他伸手揪住邢远的头发,把身体往后撤了撤,邢远追着他爬上床,埋头想继续舔。可是这么一来,额头容易撞到他凸坠的小腹,于是他被又拉回床边,邢远跪在地毯上,火热的唇舌像蛇信,舔过的地方爽得发毒。

“对……对啊,弟弟,弟弟……”高逢微颤着嗓子哑哑地叫,长裙被堆到胸口,露出已经完全光裸的双腿和圆润的腹部。
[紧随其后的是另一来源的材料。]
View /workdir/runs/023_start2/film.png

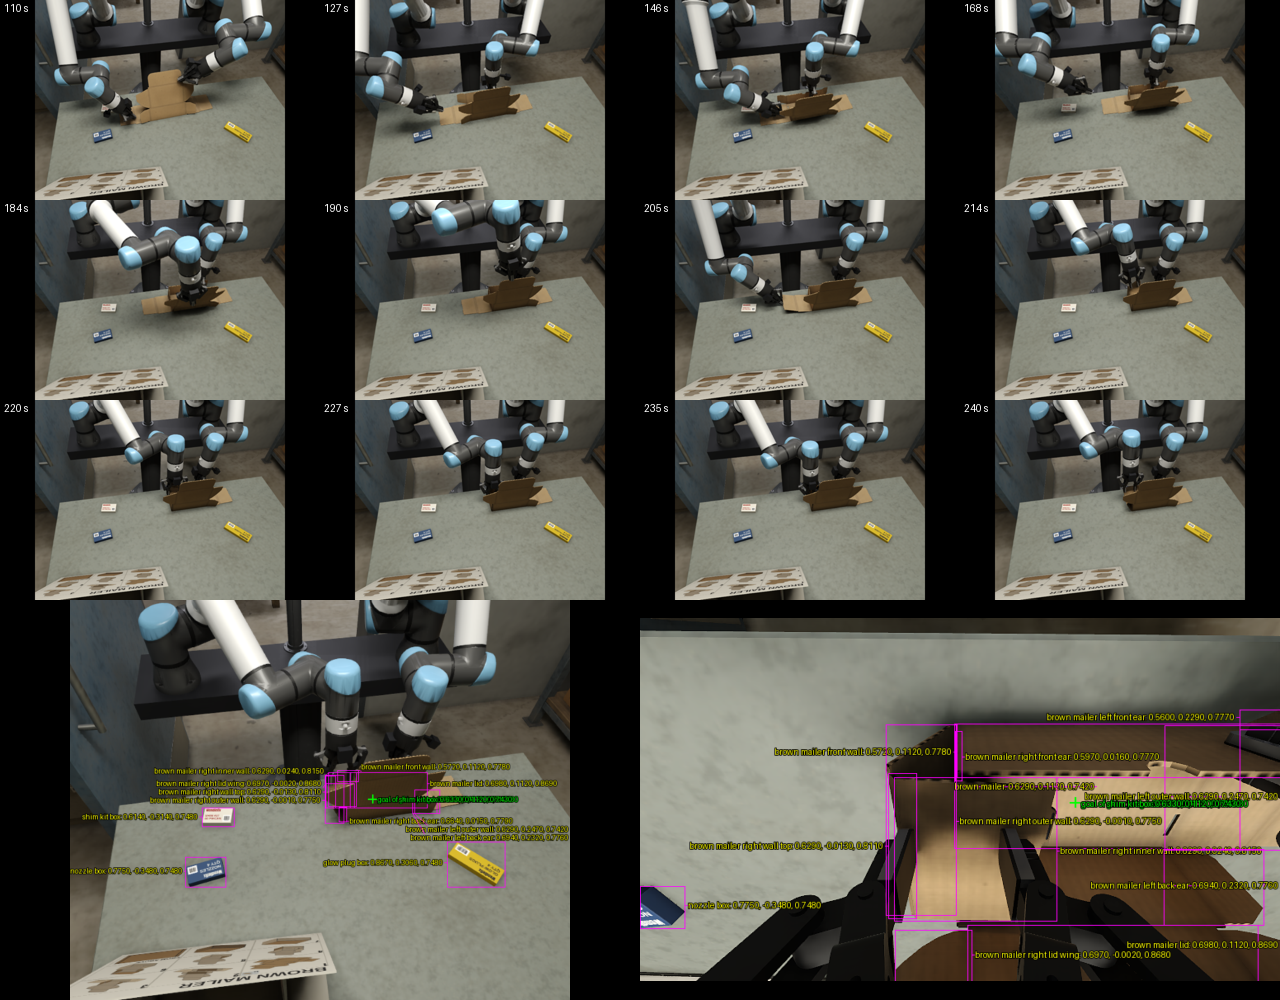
邢远转而舔上他圆圆的肚皮,那里的青色纹身已经被撑得变形扭曲,被胎儿撑开的腹部皮肤格外敏感,邢远舔到鼓出的肚脐,那里的褶皱本是藏于内部,如今被胎儿驱赶得暴露无疑,一经舔舐,如同被舔到了内脏般刺激,高逢微只觉脊椎到下半身的神经过电似的发痒,被舔开的阴唇里涌出大股黏滑的热液。

邢远直起身,握起自己发痛的阴茎,挺身慢慢顶进来。进到一半,高逢微抬脚蹬住他的胸口,气喘吁吁道:“带套。”

邢远一呆,想起来精液有概率诱发流产,赶紧拔出来,窘迫道:“我……我不知道你今天会来公司。”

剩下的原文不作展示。